For instance, Notion combines multiple types of Kanban boards (like Trello) for project management into a single program, as well as databases, tables, word processing, and embedding links for future use to create a workspace that is fluid and requires little reason to exit the ecosystem.

Microsoft has obviously seen this and developed Loop, which will be integrated into the entire Office suite, allowing users to quickly collate, collaborate and hop between programs without having to manually share things past setting a particular workspace board to share with their colleagues.

Loop is split into three components, all of which will be ‘live’, so you can see edits in real-time and presumably chat with your colleagues about any edits needed. 

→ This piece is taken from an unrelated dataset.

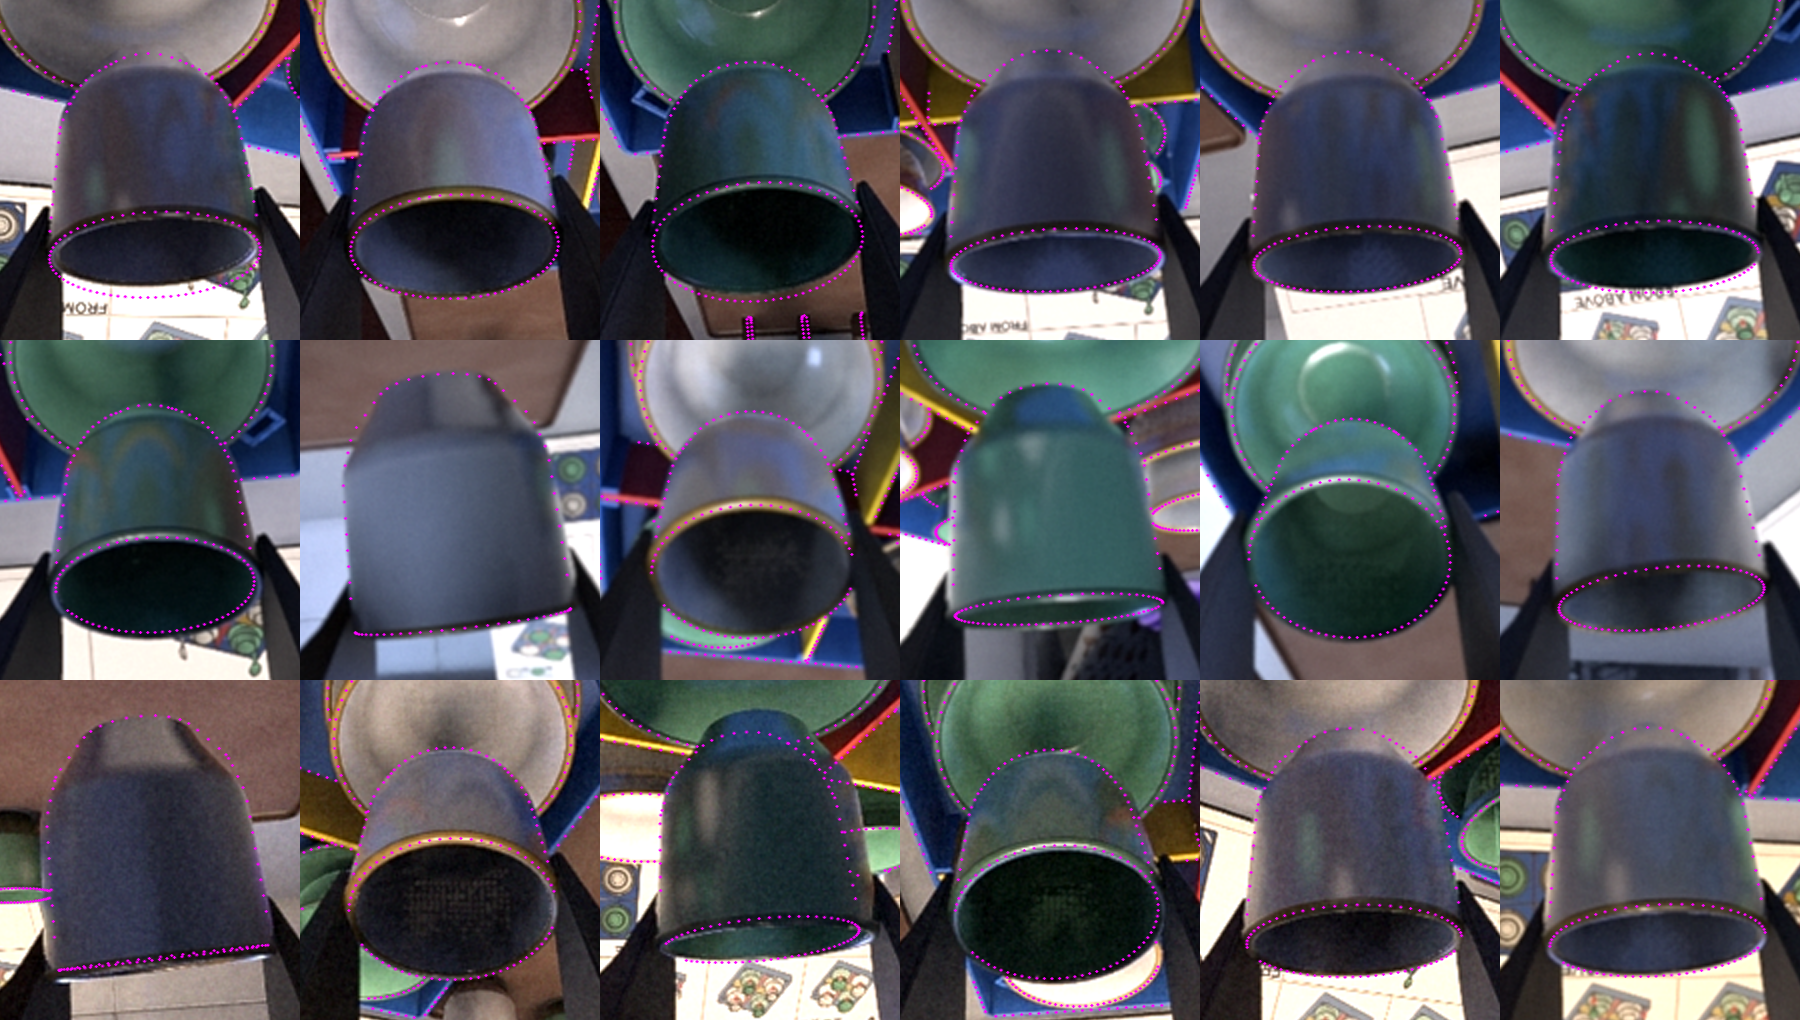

Loop components are the bits you can have shared between each program, like a piece of data from Excel to Teams or Word, which can then be edited and changed live as more data is entered. 

Loop workspaces are the pages, while Loop pages act as the ‘hub’, where everything can be placed, pages embedded which can then link through to other pages or components.

Microsoft is taking the ‘new normal’ very seriously in their software development side of things since COVID and work from home have become more common. There’s also a definite sense of squashing the competition under their sheer might.

They’ve embedded Microsoft Teams, their competitor to Zoom, straight into Windows 11 and the company has also recently announced that they’ll be taking on Meta/Facebook in their virtual reality push.

As of right now, Loop has been in development and press tours for nearly two years, it arrives in One Note, Teams and Outlook later this month, but the actual core component of the program could launch sometime in 2022.